Getting Beyond Kitsch

This article is from the archive of The New York Sun before the launch of its new website in 2022. The Sun has neither altered nor updated such articles but will seek to correct any errors, mis-categorizations or other problems introduced during transfer.

The New York Sun

The reputation of George Saunders ascended rapidly in the late 1990s only to hang suspended, in anticipation of some development, since his acclaimed collection of stories, “Pastoralia,” appeared in 2000. His promise is timely: More than any other writer, he has developed a style to embody our faddish, politically correct times.


In “Pastoralia” and 1997’s “Civilwarland in Bad Decline,” his signature stories take place in an artificial setting, usually a historical theme park where all culture has been reduced to costume, and are acted out by wage slaves bossed by cynical men who insist on accuracy, as connected to profits, but not authenticity. Petty mischief by a third party incites discord between boss and employee, whose critique of the situation is usually short-circuited by his compassion for some pitiful dependent.


“The Brief and Frightening Reign of Phil,” Mr. Saunders’s first standalone work, concerns Inner Horner, a tiny nation surrounded by Outer Horner, like Lesotho by South Africa. Phil, a disaffected loser, manipulates the less intelligent Outers into persecuting the Inners, and Phil thereby gains political power.


Leaving behind the slacker aesthetic of his more worldly fiction, Mr. Saunders takes evident joy in creating the ragtag muppets in “Phil.” Old Gus, the oldest Inner Hornerite, “was so old and tired he was shaped something like the letter ‘C,’ if the letter ‘C’ was bald and had two gray withered antlers.”


As in most dystopias, cliche corrupts free will in Mr. Saunders’s fiction: His characters exist in a sugary world of impulse and shallow desire; they are tragically innocent, as this passage from “Phil” demonstrates:



[Phil] was captivated by her glossy black filaments and transparent oscillating membranes, the delicate curve of her exposed spine, her habit of demurely scratching one bearing with a furry glove like appendage, and spent many hours casually circling Inner Horner, hoping to catch her eye, inflating and deflating his central bladder in order to look more manly and attractive.

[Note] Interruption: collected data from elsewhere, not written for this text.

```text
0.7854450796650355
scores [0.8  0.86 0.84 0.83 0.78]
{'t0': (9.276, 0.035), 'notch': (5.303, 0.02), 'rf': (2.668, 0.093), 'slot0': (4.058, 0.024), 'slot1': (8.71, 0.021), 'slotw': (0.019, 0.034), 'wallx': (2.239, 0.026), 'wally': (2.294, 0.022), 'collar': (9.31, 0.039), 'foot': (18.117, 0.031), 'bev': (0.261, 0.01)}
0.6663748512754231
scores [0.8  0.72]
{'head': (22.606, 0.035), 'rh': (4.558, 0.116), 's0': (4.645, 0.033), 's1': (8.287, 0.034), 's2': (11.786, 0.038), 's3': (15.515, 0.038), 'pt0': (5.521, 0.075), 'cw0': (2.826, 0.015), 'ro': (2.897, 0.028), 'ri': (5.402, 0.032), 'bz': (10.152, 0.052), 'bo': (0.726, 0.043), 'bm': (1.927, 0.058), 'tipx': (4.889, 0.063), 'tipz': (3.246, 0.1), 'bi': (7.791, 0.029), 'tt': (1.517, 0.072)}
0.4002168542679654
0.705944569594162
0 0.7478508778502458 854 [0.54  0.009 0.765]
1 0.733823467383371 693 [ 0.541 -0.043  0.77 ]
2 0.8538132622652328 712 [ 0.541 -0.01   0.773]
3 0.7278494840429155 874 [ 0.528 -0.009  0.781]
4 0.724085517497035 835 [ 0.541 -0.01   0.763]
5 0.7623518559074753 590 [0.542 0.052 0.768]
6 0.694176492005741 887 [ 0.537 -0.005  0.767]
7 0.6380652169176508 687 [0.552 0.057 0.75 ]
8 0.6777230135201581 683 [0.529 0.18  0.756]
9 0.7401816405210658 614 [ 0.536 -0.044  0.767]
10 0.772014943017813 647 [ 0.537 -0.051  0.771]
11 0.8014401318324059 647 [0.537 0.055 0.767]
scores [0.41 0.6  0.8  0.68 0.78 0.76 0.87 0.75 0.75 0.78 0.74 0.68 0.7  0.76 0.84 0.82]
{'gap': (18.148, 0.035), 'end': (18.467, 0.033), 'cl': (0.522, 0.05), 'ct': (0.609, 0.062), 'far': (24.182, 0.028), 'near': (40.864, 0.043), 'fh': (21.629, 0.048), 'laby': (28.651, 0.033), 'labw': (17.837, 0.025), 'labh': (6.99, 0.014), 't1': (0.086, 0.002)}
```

These cartoony cyborgs, ignorant of their strangeness, behave like kitschy woodland creatures. Kitsch, carefully defined, is a combination of prudence and prurience, as seen in the plump and useless curves of a garden troll or a Kewpie doll. It is an endless feedback loop of shallow desire. Mr. Saunders’s fiction is critical of kitsch, but the more he repeats himself the more he seems to profit by the low-level, sexual buzz of his grotesque creations.


“Phil” immediately recalls “Animal Farm,” but where Orwell’s animals had motivations directly analogous to those of parties relating to Stalin, Mr. Saunders’s characters are personal. Phil is simply selfish and evil, the oppressed Inners simply love each other, and their liberators, the Greater Kellerites, explicitly refer to a “National Enjoyment Level” when making all decisions. The political content of “Phil” is generic.


In this regard, Mr. Saunders is similar to Mark Twain, with whom he has been compared. Twain’s satires were about wit; they pitted an intelligent writer against a foolish society, the writer blinding himself to extenuating circumstances as convenient. But where Twain kept his verbal dignity, Mr. Saunders prefers a patois of borrowed cliche:



‘You people,’ Phil shouted in the stentorian voice, ‘via shiftlessness and inertia, have forced us, a normally gentle constituency, into the position of extracting water from the recalcitrant stone of your stubbonness … But shoulder that musket we must, that musket of subduing you, and this we will …’


Too much of this goes a long way, as Phil might say. It is important to expect great things from writers like Mr. Saunders, but “Phil,” like his children’s book, “The Very Persistent Gappers of Frip,” only marks time. It would be interesting, for example, to see Mr. Saunders extend his prodigious imagining of nonsense contraptions into deeper waters, as Lewis Carroll did. In spite of his satire, Mr. Saunders demonstrates a real aesthetic yearning for the hypertrophied detritus of our times, and it would be wonderful to see him bring this detritus to fuller life.